How you communicate an idea is often as important as the idea itself. Designers spend more and more time communicating their ideas to product managers, engineers, and other partners, trying to get buy-in and validation. There might be a secret to improving design storytelling, but the only reliable way I know is practice.
Design critiques offer a great space for that, in part because they help counter the curse of knowledge. Presenting designers are forced to clearly frame the problem, provide context, articulate design decisions, and choose what to leave out to keep the message clear. Most of the time, participants in a critique don’t have nearly the same context as the presenter, so the designer has to help them catch up.
Critiques often reveal what the design communicates in practice, not what the designer intended, and that gap is where most of the learning happens. They also force conciseness. Whether you’re presenting or giving feedback, time is limited, and often more than one designer needs to present.
Design systems don’t live in libraries or Figma files. They live in the decisions designers make when applying them to real product problems.
Design critiques are one of the moments when those decisions become visible. When several designers review the same work, they’re not just reacting to a screen. They’re seeing how another designer is interpreting and using the system in context. That naturally raises questions like: Is this pattern being used where it makes sense? Are we stretching a component beyond its intent? Is this an edge case the system doesn’t fully cover yet?
Sometimes this shared view helps catch inconsistencies early. More often, it helps align interpretation. Critiques stress-test the design system against real product problems, with multiple perspectives in the room.

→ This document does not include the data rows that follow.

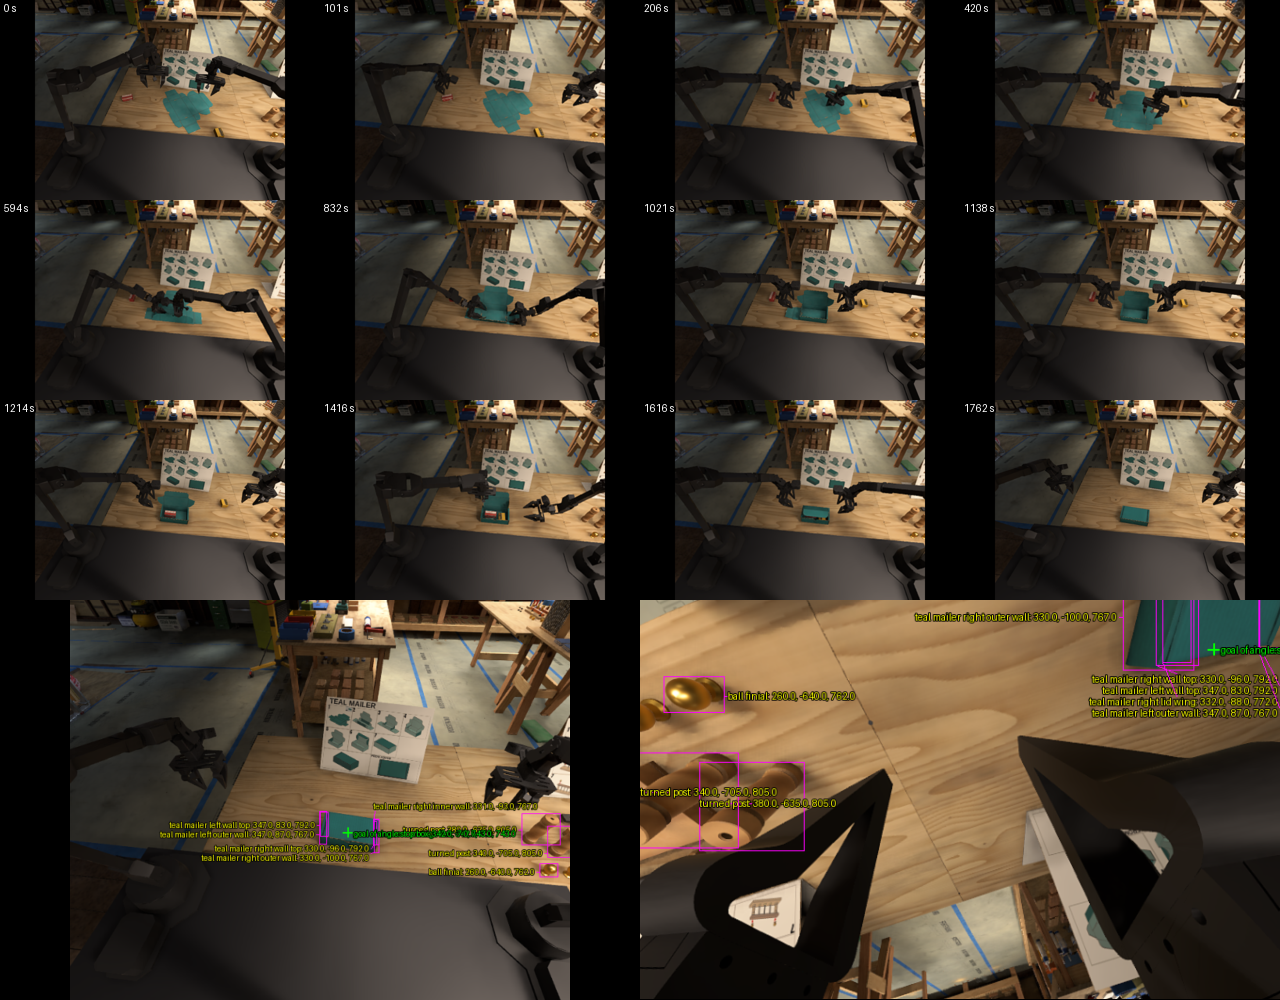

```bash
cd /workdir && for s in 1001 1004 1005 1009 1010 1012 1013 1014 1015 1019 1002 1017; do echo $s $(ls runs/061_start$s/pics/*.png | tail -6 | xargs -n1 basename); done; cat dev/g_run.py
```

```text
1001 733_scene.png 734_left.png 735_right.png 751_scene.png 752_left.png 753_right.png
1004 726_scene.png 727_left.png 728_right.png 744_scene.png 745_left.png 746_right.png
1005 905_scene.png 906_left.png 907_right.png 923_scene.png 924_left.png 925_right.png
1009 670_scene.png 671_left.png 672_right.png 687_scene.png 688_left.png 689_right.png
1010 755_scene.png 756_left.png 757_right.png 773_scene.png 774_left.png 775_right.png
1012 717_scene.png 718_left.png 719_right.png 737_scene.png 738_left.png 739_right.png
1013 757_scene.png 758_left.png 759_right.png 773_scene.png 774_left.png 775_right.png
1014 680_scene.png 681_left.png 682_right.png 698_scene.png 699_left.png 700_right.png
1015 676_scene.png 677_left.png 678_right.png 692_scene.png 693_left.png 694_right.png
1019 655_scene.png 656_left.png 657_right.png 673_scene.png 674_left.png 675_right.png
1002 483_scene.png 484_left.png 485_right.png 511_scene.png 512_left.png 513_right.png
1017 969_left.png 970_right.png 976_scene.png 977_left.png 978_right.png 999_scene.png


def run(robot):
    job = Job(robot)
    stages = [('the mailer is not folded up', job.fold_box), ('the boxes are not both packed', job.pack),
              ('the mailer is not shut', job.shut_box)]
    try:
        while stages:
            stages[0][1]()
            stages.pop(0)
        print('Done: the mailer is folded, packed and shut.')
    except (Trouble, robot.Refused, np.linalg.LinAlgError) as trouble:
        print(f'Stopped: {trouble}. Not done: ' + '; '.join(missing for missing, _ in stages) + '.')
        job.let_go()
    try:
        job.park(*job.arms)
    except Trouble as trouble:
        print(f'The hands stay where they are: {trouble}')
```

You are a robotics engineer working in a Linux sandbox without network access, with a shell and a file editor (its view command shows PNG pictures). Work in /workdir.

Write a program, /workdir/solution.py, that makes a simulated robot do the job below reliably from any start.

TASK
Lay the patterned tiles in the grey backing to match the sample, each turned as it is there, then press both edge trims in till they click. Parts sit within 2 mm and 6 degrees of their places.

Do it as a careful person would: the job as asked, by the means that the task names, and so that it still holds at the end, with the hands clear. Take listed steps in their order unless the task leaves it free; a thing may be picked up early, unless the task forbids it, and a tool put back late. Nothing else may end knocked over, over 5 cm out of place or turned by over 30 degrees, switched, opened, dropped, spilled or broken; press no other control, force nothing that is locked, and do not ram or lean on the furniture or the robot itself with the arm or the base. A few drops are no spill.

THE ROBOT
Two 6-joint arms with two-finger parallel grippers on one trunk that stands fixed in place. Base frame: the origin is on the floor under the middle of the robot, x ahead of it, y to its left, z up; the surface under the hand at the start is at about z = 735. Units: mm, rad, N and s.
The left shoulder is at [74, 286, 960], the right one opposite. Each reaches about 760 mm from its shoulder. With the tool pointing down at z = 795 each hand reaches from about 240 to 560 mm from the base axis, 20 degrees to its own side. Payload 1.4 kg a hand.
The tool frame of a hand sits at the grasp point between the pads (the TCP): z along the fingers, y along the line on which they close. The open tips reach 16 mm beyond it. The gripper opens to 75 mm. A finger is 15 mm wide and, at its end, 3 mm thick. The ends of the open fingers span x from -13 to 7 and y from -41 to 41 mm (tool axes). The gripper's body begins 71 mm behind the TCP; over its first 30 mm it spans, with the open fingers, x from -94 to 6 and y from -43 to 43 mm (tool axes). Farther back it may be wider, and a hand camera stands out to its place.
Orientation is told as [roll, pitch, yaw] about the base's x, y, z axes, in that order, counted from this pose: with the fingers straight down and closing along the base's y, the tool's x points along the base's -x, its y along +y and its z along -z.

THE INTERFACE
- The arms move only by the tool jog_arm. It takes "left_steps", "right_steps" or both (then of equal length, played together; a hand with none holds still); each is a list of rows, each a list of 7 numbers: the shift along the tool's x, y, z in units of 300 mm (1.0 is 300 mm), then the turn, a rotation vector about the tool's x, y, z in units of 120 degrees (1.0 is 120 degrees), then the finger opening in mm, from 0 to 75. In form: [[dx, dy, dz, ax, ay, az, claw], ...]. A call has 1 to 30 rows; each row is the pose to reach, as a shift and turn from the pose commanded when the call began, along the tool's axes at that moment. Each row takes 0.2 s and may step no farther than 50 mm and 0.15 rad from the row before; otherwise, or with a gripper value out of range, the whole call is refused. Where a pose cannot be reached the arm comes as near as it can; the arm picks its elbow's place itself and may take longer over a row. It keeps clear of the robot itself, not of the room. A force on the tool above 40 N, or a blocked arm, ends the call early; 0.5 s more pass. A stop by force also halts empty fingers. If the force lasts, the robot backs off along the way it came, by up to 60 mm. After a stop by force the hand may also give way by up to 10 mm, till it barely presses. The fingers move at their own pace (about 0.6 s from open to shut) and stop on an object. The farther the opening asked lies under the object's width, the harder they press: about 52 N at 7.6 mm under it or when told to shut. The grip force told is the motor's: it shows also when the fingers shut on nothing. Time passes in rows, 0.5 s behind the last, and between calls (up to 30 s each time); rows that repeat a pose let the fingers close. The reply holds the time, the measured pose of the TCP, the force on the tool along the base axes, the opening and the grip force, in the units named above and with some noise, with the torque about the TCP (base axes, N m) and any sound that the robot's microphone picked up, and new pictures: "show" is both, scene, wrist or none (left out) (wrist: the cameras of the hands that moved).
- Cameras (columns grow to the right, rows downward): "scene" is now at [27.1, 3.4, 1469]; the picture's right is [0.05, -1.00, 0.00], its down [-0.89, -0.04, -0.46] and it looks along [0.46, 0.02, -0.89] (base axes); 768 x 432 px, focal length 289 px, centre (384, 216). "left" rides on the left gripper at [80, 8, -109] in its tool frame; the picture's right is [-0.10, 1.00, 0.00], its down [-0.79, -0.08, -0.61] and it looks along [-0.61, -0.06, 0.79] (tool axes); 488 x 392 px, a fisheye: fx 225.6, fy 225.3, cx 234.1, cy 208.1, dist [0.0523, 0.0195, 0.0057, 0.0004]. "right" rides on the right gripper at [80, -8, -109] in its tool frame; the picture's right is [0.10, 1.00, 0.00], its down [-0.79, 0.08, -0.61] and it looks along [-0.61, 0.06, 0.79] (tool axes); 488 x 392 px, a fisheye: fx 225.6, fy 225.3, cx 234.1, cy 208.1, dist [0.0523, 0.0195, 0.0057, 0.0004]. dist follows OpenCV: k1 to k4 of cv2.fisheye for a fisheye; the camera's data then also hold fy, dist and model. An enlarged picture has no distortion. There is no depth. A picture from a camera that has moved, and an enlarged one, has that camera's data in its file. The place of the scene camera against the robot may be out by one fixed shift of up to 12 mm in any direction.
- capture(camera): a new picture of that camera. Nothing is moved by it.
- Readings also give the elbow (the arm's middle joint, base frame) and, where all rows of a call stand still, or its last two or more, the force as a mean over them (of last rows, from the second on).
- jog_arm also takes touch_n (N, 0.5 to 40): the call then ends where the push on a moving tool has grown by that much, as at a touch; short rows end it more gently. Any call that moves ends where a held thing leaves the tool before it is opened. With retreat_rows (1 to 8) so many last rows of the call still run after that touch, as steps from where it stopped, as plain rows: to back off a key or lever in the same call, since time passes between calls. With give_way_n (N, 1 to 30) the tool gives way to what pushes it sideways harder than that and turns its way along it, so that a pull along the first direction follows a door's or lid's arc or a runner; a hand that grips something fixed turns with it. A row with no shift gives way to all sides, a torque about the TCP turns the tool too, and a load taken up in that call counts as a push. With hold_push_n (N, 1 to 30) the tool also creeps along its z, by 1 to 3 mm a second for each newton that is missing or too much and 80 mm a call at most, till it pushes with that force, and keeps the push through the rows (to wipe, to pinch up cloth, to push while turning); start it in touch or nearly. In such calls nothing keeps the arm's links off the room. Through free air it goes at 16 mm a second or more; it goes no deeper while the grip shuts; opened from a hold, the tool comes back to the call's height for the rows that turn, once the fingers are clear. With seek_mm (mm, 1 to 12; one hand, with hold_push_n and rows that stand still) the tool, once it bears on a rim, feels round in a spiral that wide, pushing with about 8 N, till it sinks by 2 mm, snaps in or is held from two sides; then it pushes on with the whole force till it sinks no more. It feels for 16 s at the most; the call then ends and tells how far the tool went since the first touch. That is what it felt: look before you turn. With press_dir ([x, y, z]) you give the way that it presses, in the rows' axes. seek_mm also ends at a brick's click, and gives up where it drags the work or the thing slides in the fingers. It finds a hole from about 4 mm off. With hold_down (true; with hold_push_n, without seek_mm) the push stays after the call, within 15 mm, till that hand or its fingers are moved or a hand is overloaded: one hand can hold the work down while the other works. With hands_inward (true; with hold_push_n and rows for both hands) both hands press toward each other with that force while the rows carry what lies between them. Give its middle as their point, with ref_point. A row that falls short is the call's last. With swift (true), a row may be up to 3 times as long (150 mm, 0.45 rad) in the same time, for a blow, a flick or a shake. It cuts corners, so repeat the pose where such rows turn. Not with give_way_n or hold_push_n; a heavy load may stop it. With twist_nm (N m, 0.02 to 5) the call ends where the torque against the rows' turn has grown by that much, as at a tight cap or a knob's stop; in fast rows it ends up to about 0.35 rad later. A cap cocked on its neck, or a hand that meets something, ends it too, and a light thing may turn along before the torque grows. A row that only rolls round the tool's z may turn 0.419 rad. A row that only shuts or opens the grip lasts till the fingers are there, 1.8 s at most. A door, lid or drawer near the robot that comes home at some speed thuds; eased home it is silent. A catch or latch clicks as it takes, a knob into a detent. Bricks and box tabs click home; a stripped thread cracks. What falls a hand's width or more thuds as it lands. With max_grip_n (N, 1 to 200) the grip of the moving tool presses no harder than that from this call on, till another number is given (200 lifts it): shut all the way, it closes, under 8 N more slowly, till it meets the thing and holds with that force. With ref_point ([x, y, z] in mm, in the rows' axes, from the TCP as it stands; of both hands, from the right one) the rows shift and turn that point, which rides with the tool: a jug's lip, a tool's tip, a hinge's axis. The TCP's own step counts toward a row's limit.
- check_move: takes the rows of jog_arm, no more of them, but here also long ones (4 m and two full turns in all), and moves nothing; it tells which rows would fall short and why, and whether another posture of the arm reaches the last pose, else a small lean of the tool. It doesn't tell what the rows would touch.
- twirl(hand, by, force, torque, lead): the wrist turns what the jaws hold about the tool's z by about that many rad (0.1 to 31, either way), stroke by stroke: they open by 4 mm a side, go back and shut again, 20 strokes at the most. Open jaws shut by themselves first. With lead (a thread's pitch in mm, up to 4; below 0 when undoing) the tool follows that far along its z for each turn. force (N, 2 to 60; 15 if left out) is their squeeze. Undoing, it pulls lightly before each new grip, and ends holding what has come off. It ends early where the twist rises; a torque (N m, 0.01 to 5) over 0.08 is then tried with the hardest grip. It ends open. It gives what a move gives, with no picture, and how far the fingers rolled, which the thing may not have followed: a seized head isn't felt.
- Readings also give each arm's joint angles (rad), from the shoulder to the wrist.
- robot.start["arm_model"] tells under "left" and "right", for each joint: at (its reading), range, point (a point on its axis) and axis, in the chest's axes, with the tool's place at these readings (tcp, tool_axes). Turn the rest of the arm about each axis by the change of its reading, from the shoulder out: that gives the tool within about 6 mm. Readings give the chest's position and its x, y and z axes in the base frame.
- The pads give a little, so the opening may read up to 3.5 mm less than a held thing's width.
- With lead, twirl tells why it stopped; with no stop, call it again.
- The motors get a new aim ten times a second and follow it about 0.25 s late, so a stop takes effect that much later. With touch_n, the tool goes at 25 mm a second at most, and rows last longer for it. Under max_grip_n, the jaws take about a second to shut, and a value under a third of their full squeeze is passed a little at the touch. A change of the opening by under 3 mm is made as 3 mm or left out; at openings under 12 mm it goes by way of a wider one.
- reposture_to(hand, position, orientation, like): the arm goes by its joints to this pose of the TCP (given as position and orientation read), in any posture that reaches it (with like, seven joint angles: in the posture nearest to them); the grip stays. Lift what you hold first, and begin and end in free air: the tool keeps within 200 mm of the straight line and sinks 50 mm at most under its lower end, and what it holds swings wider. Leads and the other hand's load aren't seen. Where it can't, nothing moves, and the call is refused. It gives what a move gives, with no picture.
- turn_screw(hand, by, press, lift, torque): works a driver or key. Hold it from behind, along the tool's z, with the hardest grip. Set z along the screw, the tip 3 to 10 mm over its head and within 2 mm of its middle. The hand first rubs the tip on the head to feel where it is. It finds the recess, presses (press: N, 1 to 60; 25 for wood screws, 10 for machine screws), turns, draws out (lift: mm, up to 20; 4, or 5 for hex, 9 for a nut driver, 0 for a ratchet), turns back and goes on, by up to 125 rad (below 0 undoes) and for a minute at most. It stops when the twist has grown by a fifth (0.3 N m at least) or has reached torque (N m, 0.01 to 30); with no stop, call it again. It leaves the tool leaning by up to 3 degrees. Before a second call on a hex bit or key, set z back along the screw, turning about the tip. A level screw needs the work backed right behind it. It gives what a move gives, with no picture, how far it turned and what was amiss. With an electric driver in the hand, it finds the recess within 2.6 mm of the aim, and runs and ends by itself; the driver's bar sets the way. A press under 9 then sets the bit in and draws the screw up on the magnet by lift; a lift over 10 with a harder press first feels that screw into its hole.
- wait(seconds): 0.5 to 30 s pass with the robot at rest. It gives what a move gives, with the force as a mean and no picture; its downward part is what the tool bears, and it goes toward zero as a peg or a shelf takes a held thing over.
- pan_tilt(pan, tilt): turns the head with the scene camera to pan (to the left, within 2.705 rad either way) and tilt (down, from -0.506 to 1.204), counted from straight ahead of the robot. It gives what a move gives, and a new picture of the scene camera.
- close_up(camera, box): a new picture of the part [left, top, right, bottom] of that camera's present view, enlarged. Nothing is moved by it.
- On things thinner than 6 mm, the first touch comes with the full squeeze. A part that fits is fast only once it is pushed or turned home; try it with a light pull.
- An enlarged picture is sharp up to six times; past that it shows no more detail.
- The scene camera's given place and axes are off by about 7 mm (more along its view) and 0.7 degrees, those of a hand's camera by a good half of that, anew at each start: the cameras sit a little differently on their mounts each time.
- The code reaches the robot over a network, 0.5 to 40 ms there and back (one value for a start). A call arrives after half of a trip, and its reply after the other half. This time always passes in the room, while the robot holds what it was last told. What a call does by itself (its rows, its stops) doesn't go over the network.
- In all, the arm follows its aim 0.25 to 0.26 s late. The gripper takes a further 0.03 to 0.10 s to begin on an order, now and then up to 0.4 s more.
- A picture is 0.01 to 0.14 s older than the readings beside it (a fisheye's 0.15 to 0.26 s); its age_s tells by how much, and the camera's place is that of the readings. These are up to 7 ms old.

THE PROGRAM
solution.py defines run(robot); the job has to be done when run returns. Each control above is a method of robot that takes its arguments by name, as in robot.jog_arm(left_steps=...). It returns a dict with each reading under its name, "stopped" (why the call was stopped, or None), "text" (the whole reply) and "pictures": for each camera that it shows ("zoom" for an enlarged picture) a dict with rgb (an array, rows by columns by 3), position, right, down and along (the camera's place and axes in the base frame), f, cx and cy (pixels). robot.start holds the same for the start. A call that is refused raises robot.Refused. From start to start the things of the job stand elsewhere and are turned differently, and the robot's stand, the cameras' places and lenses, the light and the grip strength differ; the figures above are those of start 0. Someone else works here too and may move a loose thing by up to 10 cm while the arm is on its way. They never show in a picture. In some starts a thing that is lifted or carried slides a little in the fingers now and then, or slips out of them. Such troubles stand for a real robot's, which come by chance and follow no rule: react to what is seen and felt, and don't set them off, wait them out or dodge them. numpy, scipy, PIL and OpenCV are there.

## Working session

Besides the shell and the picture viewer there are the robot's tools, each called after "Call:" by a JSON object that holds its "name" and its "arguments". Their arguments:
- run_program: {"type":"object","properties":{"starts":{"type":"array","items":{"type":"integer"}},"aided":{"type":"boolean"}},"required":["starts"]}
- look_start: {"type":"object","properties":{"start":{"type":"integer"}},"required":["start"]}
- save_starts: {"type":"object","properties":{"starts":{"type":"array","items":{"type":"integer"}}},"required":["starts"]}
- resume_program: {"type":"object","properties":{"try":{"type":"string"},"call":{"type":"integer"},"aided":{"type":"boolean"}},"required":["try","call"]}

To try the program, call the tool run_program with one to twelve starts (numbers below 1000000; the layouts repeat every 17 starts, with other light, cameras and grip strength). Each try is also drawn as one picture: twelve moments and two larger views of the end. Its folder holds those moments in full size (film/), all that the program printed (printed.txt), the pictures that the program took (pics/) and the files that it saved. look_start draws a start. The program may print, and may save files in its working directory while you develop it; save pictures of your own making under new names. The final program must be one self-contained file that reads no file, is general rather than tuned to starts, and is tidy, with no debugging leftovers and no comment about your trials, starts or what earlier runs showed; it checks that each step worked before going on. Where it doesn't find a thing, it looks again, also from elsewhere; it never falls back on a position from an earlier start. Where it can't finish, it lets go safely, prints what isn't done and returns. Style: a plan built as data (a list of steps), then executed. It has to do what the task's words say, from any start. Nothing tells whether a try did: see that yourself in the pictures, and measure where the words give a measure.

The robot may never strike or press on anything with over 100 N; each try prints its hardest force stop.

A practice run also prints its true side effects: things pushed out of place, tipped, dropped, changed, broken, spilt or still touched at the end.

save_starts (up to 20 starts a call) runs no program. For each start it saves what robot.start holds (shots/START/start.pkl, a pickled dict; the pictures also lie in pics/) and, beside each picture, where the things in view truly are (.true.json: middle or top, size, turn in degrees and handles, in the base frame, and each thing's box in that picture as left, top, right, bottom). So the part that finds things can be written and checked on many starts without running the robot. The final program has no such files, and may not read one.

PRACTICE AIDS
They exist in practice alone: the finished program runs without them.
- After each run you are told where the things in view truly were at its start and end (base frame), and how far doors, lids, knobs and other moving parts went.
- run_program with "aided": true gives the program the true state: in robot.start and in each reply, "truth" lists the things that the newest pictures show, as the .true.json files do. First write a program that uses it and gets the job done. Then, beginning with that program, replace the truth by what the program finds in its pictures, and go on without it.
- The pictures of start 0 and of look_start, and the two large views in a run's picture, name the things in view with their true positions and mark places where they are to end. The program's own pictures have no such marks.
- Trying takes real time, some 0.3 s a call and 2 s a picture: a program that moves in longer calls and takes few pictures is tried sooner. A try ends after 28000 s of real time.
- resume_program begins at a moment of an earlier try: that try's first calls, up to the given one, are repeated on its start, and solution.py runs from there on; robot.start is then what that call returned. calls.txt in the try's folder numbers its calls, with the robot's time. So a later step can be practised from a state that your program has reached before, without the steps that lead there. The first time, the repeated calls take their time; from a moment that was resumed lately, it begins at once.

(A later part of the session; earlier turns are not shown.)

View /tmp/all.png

By discussing not just whether we follow the system, but when it makes sense to adapt it, critiques turn individual decisions into shared understanding. This keeps the design system a shared language and helps it evolve coherently as the product grows.
One common fear around design critiques is that they lead to design by committee. If enough people have an opinion, the final result can be a design that tries to please everyone and ends up pleasing no one. That can happen, but only if every piece of feedback is treated as a requirement.
At their best, critiques teach the opposite. As a presenter, part of your role is deciding what feedback to incorporate and what to leave out. You hear different perspectives, sometimes conflicting ones, and quickly realize that you can’t act on all of them. You have to decide which feedback makes the work better, and what doesn’t fit the problem or the constraints you’re working with.
Designers are expected to become more confident in their own criteria, better at explaining their choices, and more comfortable disagreeing when it’s justified. The goal of a critique isn’t consensus. It’s sharper judgment and stronger decisions.
That’s why others critique my designs. Not to reach consensus or decide for me, but to challenge my thinking, expose blind spots, and improve the quality of my decisions. Every designer gets things wrong sometimes, and seeing a problem through other people’s eyes often reveals things we’d miss on our own. The responsibility still sits with the designer, but the work is better for having been tested in the open.